ROBERTO ARLT: DEMOLIENDO MODELOS




En 1926, Enrique Santos Discépolo escribió Qué vachaché. Lo estrenó en Montevideo y resultó un estruendoso fracaso. El autor, recordando el comentario de un uruguayo a la salida del teatro: “este hombre no volverá a escribir un tango”, asegura que, en realidad, la letra no era mejor ni peor, era distinta, “enfocaba la vida de otro modo”. En ese mismo año, Homero Manzi escribe su primer tango: Viejo Ciego. También publican otros poetas que estuvieron cerca del tango: Nicolás Olivari, Musa de la mala pata; Raúl González Tuñón, El violín del diablo. Crece la narrativa: Ricardo Güiraldes edita Don Segundo Sombra; Horacio Quiroga, Los desterrados y Eduardo Mallea, Cuentos para una inglesa desesperada.

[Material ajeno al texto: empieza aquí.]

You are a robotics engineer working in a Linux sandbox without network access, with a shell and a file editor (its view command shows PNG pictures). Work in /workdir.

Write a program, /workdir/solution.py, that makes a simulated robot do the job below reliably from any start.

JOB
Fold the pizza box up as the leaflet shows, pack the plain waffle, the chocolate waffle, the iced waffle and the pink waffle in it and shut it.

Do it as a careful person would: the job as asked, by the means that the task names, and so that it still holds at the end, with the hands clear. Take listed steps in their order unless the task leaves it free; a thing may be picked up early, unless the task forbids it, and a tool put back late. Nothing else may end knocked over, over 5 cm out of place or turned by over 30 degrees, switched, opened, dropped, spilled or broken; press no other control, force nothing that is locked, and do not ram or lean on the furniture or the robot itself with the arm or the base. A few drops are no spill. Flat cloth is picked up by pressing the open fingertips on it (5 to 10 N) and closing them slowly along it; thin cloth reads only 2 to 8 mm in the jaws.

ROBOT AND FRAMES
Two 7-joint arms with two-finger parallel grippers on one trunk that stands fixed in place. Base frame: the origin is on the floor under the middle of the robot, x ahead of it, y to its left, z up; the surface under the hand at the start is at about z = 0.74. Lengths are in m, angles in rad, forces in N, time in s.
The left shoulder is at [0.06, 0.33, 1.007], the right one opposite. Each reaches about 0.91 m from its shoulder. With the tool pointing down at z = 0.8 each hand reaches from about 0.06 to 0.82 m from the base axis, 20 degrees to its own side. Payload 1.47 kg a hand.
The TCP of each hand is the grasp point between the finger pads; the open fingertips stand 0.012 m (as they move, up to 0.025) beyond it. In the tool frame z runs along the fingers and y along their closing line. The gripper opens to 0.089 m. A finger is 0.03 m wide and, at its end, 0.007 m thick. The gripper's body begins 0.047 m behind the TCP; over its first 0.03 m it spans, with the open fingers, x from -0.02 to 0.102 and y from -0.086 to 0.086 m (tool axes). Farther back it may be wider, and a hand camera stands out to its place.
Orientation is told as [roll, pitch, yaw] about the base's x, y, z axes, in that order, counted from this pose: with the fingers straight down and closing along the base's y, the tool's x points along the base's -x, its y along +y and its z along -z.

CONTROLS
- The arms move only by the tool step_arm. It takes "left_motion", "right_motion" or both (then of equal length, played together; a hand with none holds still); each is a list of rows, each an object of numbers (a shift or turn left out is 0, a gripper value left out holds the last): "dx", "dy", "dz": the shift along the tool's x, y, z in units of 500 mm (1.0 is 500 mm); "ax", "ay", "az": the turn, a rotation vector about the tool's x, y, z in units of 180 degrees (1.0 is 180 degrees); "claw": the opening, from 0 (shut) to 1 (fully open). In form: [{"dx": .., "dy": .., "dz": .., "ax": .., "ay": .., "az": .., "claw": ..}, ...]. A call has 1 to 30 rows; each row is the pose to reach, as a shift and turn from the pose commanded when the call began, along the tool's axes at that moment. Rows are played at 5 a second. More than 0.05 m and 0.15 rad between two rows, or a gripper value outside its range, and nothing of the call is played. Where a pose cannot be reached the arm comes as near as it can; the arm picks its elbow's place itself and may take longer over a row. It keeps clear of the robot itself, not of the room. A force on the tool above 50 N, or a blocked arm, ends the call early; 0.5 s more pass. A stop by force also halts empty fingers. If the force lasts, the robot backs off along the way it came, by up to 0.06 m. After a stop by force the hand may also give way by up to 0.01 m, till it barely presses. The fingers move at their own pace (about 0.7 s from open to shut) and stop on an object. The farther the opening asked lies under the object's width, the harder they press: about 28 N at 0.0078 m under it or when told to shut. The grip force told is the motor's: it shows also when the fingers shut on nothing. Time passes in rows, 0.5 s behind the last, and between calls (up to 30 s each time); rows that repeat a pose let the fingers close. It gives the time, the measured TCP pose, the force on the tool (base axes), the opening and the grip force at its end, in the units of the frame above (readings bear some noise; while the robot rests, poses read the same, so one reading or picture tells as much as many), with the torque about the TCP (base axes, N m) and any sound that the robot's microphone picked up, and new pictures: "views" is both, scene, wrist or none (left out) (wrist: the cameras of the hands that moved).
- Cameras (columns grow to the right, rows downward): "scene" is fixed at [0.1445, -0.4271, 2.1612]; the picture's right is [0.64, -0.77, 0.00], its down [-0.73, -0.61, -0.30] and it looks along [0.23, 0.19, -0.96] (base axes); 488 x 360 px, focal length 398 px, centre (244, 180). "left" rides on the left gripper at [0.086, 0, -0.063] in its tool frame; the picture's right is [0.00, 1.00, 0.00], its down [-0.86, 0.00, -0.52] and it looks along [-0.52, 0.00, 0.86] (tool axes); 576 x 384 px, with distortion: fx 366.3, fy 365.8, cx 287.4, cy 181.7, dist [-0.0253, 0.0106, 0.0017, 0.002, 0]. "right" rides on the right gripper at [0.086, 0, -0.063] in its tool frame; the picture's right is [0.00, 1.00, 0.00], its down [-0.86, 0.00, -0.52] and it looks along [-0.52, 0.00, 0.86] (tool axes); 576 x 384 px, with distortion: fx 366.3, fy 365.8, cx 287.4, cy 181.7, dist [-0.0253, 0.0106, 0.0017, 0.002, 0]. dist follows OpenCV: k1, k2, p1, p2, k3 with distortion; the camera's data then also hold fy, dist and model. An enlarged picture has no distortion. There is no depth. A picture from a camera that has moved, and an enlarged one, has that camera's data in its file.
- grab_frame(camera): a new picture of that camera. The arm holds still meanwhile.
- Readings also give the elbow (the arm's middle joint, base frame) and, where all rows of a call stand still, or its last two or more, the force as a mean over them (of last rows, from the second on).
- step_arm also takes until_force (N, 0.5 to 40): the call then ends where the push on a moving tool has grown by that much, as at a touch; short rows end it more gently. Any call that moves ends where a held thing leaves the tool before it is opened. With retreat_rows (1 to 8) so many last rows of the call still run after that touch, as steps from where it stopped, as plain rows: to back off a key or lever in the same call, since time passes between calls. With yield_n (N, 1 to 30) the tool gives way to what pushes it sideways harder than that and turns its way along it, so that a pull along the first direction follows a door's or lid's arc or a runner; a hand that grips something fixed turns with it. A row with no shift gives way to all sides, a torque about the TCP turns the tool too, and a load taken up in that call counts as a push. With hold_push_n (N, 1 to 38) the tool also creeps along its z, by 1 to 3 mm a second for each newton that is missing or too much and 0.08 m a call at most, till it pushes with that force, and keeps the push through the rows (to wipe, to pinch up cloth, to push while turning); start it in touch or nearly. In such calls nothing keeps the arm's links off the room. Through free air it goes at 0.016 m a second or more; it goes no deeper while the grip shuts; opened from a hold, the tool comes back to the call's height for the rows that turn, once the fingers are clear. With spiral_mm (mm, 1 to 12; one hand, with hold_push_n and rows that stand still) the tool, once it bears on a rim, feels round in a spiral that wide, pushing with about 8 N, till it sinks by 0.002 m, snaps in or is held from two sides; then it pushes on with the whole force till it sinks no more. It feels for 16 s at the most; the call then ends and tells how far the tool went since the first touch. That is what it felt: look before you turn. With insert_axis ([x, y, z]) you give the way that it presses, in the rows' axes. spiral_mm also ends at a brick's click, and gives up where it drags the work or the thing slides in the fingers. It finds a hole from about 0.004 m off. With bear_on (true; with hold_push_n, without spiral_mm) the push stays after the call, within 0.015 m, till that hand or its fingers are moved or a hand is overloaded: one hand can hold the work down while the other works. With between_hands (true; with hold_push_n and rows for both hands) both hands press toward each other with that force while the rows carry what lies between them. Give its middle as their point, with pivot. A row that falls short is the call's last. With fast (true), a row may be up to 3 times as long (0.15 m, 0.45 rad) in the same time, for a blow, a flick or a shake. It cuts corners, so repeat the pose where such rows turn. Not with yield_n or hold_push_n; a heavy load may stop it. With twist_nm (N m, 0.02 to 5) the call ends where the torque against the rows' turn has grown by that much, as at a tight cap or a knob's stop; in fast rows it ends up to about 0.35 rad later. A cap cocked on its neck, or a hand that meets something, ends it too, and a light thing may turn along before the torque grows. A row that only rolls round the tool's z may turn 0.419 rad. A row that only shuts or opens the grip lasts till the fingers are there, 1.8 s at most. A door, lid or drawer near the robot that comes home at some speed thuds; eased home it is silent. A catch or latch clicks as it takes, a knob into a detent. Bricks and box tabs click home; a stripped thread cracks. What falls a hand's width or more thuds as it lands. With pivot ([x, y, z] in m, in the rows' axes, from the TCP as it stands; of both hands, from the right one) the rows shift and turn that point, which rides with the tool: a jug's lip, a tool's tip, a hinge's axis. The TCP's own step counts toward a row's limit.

Es en ese prolífico año que Roberto Arlt inicia un tipo de novela que, de acuerdo a la predicación de Discepolín, “enfocaba la vida de otro modo”. De paso desenmascaraba la moralina que juega a las escondidas tras “las grandes palabras”, o anda de “disfrazao sin carnaval” con el taparrabos de la antepenúltima moda o teoría europea, norteamericana o rusa como se quejará poco después, Raúl Scalabrini Ortiz en El hombre que está solo y espera.

En el Juguete Rabioso, que Arlt había bautizado La Vida Puerca en un intento de fonetizar la maldición de nuestros abuelos italianos (la porca vita!), dejó pasar a la escritura los sonidos y la furia de la realidad que, aunque parezca mentira, no es sólo discurso, existe. Pasó así del “placer del texto”, especie de autoerotismo postmodermo, a la “terrible alegría” que para emerger debe configurarse con “requechos” de discursos mutilados, con las hilachas sueltas de textualidades en derrota. Esta operación es imposible si no se concretan incursiones previas y constantes de cirujeo por los basurales del texto canónico que, a pesar de todo , no deja de ser un telar mágico. Es un acto de sobrevivencia que consiste en rescatar las hebras o hilachas que conectan a la gran trama geocultural del sentido profundo, es decir, al geotexto que es global y particular al mismo tiempo, expresa a la nación y al mundo y está construida como poética del espacio-tiempo. Necesita, por lo tanto, emisores y destinatarios con nuevos órganos de percepción y exploradores de nuevas zonas de prospección y explotación de reservas semánticas que siempre son renovables. Toda modelización no apresurada no puede dejar de reconocer que sólo el balbuceo contiene lo nuevo, como la “pavita de agua” de Macedonio Fernández que “aprende de nuevo a silbar cada vez que la ponen al fuego”.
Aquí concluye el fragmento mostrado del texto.